1921: Prayer Chanted in Indian Opens House Session
I include a clipping of the entire article in case you want to read it…
Joseph Daniel Lee (1848-1927) (image credit: OHS Digital Collections)
But the main event here is the headline and opening information, showing that Chinuk Wawa was accepted as a substitute for the customary Christian invocation to open a session of the Oregon House of Representatives a hundred years ago, at least if a real old-timer was speaking it:
Prayer Chanted In Indian Opens House Session
Representative [J.D.] Lee of Multnomah [County, where Portland is], in the absence of a chaplain, opened the session of the house of representatives Monday by chanting an Indian prayer in Chinook jargon. Following this, the house got down to business for its final week…
— from the Salem (OR) Capital Journal of February 14, 1921, page 1, column 3
I’m curious about this “chanting” of a “prayer”.
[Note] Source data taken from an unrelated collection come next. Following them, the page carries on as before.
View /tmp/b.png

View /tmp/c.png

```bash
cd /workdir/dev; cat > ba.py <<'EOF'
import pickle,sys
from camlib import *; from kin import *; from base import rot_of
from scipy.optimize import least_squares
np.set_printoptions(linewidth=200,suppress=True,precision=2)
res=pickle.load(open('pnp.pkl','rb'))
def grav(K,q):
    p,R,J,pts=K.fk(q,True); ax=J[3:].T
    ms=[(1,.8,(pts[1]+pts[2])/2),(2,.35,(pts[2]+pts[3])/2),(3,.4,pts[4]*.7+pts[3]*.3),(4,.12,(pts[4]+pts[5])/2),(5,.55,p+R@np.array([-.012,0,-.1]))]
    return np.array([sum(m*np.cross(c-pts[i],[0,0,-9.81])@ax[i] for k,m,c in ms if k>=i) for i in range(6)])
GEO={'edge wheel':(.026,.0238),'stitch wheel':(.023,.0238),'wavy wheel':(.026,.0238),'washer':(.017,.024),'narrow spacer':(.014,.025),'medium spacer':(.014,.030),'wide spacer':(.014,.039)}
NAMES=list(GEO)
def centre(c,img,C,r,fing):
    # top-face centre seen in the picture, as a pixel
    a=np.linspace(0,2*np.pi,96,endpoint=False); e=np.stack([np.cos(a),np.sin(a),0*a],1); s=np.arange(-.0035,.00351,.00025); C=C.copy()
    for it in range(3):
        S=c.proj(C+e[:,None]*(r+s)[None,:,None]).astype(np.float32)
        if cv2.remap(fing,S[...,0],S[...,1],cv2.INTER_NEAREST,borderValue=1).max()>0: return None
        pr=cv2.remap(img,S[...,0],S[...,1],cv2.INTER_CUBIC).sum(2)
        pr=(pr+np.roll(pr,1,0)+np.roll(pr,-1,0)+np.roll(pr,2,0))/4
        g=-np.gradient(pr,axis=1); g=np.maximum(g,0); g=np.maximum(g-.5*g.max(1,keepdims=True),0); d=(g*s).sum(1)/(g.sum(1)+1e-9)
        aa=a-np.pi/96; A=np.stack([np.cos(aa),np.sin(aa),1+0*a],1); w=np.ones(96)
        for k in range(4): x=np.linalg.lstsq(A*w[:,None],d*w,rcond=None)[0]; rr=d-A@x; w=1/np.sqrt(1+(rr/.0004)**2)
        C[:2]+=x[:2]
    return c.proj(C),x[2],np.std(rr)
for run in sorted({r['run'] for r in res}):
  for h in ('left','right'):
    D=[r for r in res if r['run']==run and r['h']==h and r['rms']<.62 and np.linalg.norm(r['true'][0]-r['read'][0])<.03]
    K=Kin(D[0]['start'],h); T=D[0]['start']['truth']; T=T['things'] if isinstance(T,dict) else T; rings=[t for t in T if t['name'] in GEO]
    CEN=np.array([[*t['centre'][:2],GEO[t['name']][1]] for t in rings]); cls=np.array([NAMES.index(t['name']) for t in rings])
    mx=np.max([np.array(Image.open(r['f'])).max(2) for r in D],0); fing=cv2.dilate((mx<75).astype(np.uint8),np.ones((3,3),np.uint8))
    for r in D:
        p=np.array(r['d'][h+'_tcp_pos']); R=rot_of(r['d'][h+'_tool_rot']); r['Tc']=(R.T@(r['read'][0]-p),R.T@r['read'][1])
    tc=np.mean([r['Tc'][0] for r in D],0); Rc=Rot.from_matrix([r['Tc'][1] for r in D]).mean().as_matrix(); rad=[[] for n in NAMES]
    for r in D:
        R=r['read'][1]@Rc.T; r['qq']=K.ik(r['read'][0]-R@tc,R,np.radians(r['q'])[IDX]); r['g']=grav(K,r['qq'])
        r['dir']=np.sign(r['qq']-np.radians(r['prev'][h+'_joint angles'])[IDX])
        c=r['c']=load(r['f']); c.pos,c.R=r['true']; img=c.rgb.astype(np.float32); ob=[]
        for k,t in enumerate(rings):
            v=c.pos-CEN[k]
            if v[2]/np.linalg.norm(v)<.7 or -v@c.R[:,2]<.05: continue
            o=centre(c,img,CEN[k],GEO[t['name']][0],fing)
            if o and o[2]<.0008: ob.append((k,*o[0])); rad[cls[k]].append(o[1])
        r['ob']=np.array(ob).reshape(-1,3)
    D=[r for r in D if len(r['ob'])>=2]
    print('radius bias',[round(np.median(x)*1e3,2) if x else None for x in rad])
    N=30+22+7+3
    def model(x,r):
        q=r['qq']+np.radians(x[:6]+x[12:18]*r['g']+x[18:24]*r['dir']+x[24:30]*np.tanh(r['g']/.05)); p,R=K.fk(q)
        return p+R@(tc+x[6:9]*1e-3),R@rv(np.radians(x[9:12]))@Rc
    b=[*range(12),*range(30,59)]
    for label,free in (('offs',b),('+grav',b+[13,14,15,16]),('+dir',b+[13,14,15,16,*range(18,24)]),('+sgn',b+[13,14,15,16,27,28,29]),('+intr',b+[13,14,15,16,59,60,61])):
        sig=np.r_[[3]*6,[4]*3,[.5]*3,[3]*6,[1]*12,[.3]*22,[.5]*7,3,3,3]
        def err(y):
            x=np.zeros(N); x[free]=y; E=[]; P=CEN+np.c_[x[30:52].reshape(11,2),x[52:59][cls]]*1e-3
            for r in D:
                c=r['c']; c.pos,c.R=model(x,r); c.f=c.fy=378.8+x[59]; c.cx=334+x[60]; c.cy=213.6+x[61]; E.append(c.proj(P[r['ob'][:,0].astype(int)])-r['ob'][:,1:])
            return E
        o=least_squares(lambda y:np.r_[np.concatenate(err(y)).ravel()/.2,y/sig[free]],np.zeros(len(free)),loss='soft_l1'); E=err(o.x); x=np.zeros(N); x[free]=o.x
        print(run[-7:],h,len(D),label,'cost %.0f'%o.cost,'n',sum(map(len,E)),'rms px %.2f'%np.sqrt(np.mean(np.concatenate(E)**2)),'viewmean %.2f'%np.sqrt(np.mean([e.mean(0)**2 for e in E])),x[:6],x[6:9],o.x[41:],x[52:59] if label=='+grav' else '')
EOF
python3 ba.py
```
Did Rep. Lee fancy up the well-known Lord’s Prayer that was published in many Chinook Jargon versions?
Did he improvise something of his own in “playing Indian” fashion?
Joseph D. Lee was a former state senator, a realtor, and a 1922 candidate for governor. He was born in the Willamette Valley in 1847, thus a true Webfoot who almost certainly spoke excellent early-creolized Chinuk Wawa…in the style of early Grand Ronde!